Gmail’s new search filter feature will make it easier- and faster – to find an email, Google improves malicious document detection in Gmail with deep learning and Max Schrems filing a complaint against Amazon over lack of basic email security.
“How to write a good email: 1) Write your email; 2) Delete most of it, and 3) Send it. ” – Dan Munz
In this article, we’ll cover the following email industry news:
- Google Adds ‘Search Chips’ to Gmail
- Gmail offers more security against malicious documents
- Max Schrems – Australian privacy activist – accused Amazon of not providing basic email security
Ready to dive in?
New Search Filter Feature Will Help Users Refine Search Results In Gmail
We’re all used to the search filtering method of entering a search term in the bar across the top of Gmail (for example – label:work, has:attachment, from:email@example.com, etc.) or use the drop-down box to perform an advanced search, for instance. However, these options are tedious, inconvenient and therefore under-utilised by many Gmail users. Therefore, to make searching easier, Google introduced a new set of filters referred to as “search chips.”
With search chips in #gmail you get faster results and can filter by:
✅ A colleagues name
✅ Attachment type
✅ A specific timeframe
— G Suite (@gsuite) February 19, 2020
There will be different filters available including those that will help users narrow down emails by the sender; whether or not emails have an attachment; by time frame, and more. In other words, users will also be able to use the new filters to exclude certain types of search results – like those that are calendar updates or chats, for example. Furthermore, Gmail users will also have the ability to specify emails by attachment type – such as text, spreadsheet or PDF. The gradual roll-out started on February 19 – to all G Suite users – and may take up to 15 days to complete.

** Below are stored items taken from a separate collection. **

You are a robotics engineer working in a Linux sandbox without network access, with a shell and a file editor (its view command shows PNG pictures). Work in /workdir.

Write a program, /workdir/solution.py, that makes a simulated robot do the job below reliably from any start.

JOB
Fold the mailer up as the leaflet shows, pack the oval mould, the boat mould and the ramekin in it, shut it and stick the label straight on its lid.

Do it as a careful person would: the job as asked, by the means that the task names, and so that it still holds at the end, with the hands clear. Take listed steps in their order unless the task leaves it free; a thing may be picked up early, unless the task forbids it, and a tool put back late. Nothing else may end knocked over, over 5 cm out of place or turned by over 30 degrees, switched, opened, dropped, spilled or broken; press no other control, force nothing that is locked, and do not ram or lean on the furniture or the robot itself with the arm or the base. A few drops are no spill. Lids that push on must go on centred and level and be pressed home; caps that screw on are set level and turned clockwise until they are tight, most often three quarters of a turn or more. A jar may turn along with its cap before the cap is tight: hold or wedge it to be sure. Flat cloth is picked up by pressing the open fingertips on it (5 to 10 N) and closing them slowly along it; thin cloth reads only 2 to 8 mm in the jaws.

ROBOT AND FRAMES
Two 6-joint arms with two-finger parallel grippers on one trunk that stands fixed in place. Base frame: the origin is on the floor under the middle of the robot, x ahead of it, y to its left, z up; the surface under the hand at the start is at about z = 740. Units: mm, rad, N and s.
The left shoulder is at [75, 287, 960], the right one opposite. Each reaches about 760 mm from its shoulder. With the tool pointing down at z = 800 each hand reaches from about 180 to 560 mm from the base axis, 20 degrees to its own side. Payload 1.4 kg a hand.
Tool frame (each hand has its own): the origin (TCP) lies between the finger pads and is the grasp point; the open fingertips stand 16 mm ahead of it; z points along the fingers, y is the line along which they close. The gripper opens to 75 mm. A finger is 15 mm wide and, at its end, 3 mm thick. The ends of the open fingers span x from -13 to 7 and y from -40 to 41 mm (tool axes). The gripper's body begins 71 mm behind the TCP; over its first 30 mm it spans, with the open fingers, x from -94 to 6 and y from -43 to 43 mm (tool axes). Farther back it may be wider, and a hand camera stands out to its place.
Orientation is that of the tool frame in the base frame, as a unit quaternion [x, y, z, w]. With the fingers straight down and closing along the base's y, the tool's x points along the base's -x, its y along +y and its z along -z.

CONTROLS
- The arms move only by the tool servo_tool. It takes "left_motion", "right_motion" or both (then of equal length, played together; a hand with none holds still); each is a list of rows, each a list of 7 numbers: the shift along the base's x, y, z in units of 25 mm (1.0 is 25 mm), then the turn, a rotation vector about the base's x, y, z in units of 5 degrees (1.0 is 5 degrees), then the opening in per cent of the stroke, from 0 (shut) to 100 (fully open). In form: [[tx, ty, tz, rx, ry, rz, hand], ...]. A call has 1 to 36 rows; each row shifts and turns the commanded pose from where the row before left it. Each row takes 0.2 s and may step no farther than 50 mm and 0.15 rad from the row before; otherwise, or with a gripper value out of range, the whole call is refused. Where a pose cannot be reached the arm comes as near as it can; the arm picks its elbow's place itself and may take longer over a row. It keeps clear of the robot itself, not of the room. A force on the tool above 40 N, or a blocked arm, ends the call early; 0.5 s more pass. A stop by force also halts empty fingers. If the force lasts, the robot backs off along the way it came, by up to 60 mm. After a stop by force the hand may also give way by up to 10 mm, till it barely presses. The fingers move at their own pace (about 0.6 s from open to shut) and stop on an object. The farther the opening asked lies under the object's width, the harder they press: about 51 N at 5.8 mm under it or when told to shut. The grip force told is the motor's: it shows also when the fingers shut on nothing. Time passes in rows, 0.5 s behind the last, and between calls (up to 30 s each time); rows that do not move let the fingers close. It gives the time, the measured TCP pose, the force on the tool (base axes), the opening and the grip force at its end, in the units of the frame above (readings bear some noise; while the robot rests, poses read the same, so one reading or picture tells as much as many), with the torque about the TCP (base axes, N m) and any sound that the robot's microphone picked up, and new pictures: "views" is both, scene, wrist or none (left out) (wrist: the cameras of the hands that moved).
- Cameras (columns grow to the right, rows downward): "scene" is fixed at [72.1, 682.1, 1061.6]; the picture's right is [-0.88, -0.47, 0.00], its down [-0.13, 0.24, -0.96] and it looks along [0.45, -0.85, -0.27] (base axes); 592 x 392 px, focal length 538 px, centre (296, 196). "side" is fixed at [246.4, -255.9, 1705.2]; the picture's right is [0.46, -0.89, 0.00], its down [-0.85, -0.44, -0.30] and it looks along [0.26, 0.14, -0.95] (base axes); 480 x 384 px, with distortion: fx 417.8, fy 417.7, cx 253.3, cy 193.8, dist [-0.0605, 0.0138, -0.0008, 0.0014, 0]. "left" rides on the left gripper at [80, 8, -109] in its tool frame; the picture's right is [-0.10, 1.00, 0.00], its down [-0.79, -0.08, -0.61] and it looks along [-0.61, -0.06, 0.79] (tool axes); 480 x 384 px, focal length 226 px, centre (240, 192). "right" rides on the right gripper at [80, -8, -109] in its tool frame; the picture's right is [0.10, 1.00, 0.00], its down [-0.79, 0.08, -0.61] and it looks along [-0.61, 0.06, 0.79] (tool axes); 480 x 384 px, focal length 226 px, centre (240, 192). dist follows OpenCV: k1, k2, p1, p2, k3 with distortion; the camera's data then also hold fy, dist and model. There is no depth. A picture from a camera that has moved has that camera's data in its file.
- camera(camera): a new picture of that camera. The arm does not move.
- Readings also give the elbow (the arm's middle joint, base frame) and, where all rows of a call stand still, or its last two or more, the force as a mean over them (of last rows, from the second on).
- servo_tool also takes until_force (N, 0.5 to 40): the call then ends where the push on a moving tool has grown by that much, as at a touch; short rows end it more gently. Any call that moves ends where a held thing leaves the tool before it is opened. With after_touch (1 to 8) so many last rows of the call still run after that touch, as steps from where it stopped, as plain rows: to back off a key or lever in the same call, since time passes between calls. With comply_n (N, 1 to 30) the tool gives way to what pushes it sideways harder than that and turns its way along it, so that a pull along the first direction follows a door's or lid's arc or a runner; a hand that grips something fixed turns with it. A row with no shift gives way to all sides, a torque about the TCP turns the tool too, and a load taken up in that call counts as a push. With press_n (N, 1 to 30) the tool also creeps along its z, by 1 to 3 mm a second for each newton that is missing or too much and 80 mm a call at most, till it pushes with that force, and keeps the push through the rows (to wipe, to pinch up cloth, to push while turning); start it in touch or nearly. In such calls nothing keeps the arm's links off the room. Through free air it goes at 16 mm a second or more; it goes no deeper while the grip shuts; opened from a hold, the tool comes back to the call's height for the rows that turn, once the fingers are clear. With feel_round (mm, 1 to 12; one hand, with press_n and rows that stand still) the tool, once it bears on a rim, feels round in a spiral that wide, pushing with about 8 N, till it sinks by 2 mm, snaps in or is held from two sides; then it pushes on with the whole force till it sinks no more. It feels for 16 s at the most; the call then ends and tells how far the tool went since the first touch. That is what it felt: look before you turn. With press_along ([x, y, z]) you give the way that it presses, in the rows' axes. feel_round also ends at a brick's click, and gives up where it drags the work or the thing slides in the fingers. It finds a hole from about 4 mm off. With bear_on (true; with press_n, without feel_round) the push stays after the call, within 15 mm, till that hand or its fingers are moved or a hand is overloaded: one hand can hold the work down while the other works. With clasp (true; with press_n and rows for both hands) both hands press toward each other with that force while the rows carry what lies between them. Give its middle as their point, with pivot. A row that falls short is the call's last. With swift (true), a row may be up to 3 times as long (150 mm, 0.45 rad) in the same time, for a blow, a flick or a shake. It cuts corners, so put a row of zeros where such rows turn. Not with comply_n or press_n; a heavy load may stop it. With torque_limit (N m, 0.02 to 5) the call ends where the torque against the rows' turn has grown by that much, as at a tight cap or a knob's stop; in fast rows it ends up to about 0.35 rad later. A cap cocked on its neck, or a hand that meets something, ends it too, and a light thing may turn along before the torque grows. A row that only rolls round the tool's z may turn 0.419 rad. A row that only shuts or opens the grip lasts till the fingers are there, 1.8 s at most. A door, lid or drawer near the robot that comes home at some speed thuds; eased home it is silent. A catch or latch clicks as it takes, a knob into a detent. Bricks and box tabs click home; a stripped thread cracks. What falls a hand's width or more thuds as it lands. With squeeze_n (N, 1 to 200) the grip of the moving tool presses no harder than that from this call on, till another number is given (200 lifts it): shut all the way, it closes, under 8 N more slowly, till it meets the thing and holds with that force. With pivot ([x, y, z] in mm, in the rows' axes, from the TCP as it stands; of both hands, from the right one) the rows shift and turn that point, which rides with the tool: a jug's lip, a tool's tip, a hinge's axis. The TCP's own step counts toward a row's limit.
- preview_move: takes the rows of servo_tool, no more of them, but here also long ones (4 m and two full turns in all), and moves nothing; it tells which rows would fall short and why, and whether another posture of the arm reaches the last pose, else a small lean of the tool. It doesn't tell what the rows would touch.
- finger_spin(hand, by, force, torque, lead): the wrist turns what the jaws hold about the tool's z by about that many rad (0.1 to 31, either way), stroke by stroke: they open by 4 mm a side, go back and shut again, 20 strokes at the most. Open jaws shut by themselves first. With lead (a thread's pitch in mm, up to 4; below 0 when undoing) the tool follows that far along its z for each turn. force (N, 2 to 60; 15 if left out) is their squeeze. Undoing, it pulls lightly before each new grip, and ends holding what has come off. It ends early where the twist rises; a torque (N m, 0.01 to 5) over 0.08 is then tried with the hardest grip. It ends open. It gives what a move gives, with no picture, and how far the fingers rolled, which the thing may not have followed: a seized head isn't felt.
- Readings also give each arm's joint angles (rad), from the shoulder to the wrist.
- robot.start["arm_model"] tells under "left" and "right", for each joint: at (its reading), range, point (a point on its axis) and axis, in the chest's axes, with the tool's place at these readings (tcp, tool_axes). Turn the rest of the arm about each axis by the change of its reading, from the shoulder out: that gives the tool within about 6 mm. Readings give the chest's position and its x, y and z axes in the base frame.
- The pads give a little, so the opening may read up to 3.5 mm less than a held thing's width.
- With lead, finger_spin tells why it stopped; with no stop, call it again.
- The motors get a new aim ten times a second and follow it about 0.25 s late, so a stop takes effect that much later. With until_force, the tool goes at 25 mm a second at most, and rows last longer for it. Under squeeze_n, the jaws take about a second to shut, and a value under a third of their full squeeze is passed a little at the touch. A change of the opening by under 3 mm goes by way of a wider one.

More Security Against Malicious Documents In Gmail
According to Google, Gmail’s current machine learning model helps in blocking 99.9% of threats from reaching users’ inboxes. In order to make the model even more accurate, the company has added a new generation of document scanners that rely on deep learning to improve the company’s detection capabilities. “Strengthening our document detection capabilities is one of our key focus areas, as malicious documents represent 58% of the malware targeting Gmail users. We are still actively developing this technology, and right now, we only use it to scan Office documents” says Google. Moreover, the company states that the new scanner uses TensorFlow deep-learning model trained with TFX (TensorFlow Extended) and a customised analyser for each file type. The analysers are responsible for parsing the document, identifying common attack patterns, extracting macros, deobfuscating content and performing feature extraction.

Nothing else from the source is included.